How Rosanna Deerchild found her voice
Award-winning author and poet, Rosanna Deerchild is the host of Unreserved on CBC Radio One. She has been a broadcaster for more than 20 years and her most recent poetry collection calling down the sky was a finalist for the Pat Lowther Memorial Award.
Below, the 2017 CBC Poetry Prize juror, answers eight questions submitted by eight of her fellow writers in the CBC Books Magic 8 Q&A.
1. Lorna Crozier asks, "A question I've never been asked, and fear being asked: What makes you dare to be a writer, to think you have something to say to me?"
For a long time, I didn't dare to be a writer. My voice was silent, my stories unwritten. I believed I had no stories that anyone wanted to hear or read. But like truth, stories rise until they overflow and like truth they set you free. Now, not only do I dare call myself a writer, I kick down doors and make space for Indigenous story and voice. I make no apologies.
2. Ian Brown asks, "What was the lowest point in the writing of your latest project? And the highest?"
My latest book is titled calling down the sky and is about my mother's residential school experience. It was a collaborative effort where she would tell me what happened to her and I would then write them into poetry. The lowest point for me was listening to the stories of abuse and neglect she survived as a child. Heartbreaking story after story. Knowing she went through them alone and being a mother myself would send me into tears every time. The highest point was knowing she was not alone anymore and that this story would be told and shared with the world. Giving my mother a voice was one of the most important things I have ever done.
3. Pasha Malla asks, "Who is one writer, living or dead, who you wish could edit or critique your drafts?"

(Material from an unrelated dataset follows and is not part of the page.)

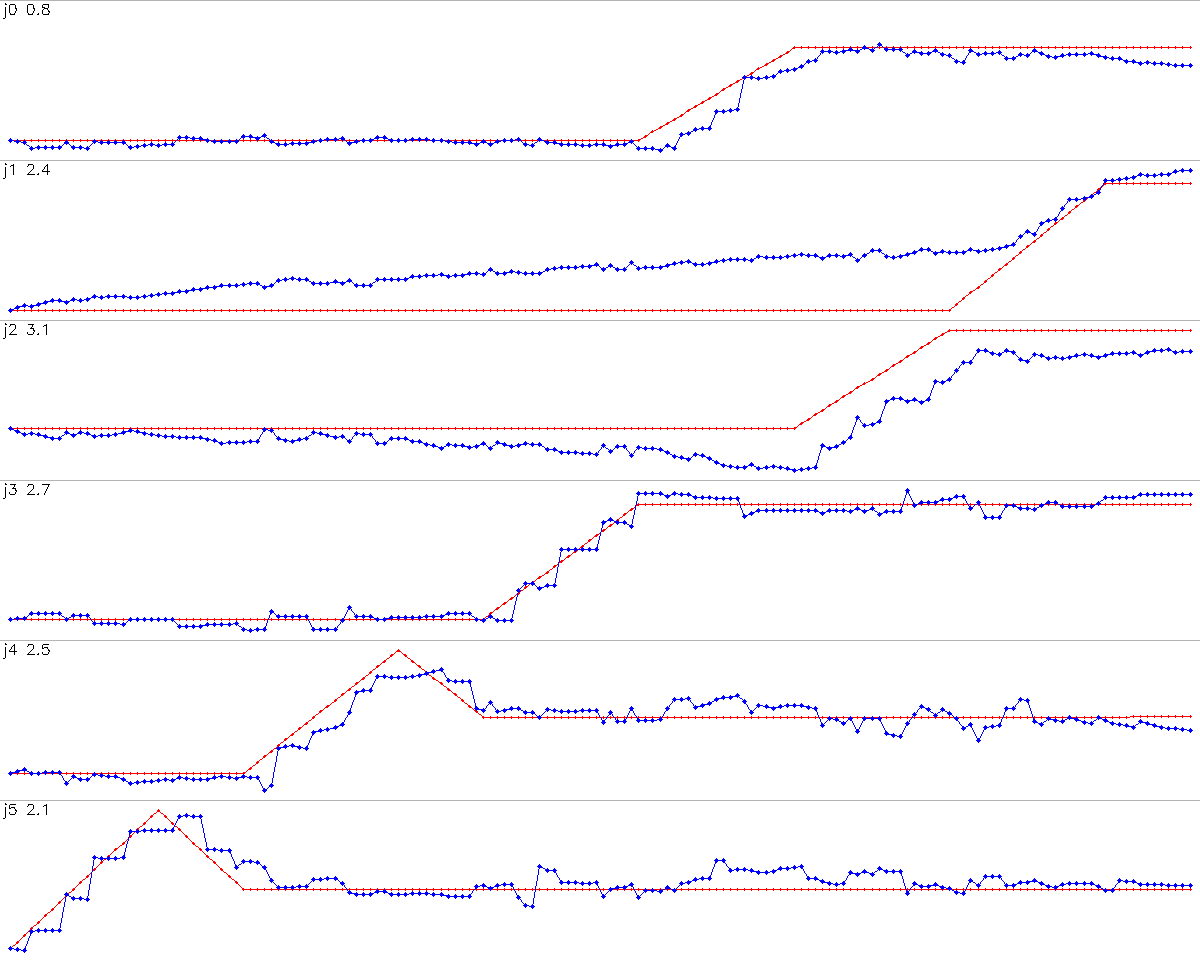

E. Pauline Johnson, the Mohawk poet and performer, was ahead of her time during the 19th century. She travelled the world reciting her work, shrugging off the conventional norms and expectations of the women of her day. While her contemporaries (Duncan Campbell Scott among them) were killing Indigenous people in their work (the dying red man trope) she was celebrating our lives, resistance and resilience in her poems.
4. Johanna Skibsrud asks, "What non-literary inspirations inform your work?"
The stories and (untold) history of Indigenous peoples of this land currently called Canada. Whether they are negative or positive, we are part of this land and our stories are written into the rocks and waters here.
5. Gary Barwin asks, "How or where does a piece of writing begin for you?"
Sometimes as a piece of conversation overheard at a bus stop. Other times a shared secret among sisters or friends or a bubbled up memory from childhood. Pieces of story float around in the most unexpected places and our job as the storyteller is to catch them and place them on the page before setting them free into the world again.
6. Tracey Lindberg asks, "What questions would show up on your FAQ (frequently annoying questions) list?"
Do you prefer Aboriginal or Indigenous? (Neither. I prefer my name)
What is it like living on the reserve and moving to the city? (I don't know. I didn't grow up on the rez.)
What can we do to foster reconciliation? (I don't know. That's not my job. It's the job of non-Indigenous Canada)
7. Saleema Nawaz asks, "What do you do when the writing is going badly... or not going at all?"
I stop. I stop writing and listen. To other stories, other sounds, to music. I take long walks and read long books and take long baths. Sometime stories are shy and you have to wait for them to speak to you again.
8. Lawrence Hill asks, "What do you do to steady your mind (if your mind is capable of being steadied), so that you can shut out the world and write?"
For me, writing poetry is ceremony. It is both revealing and healing. When I write it is important that there are no distractions. There must be silence so I can hear the whispered prayers. There must be a space that is only for writing. There must be time so that the story can tell itself to me.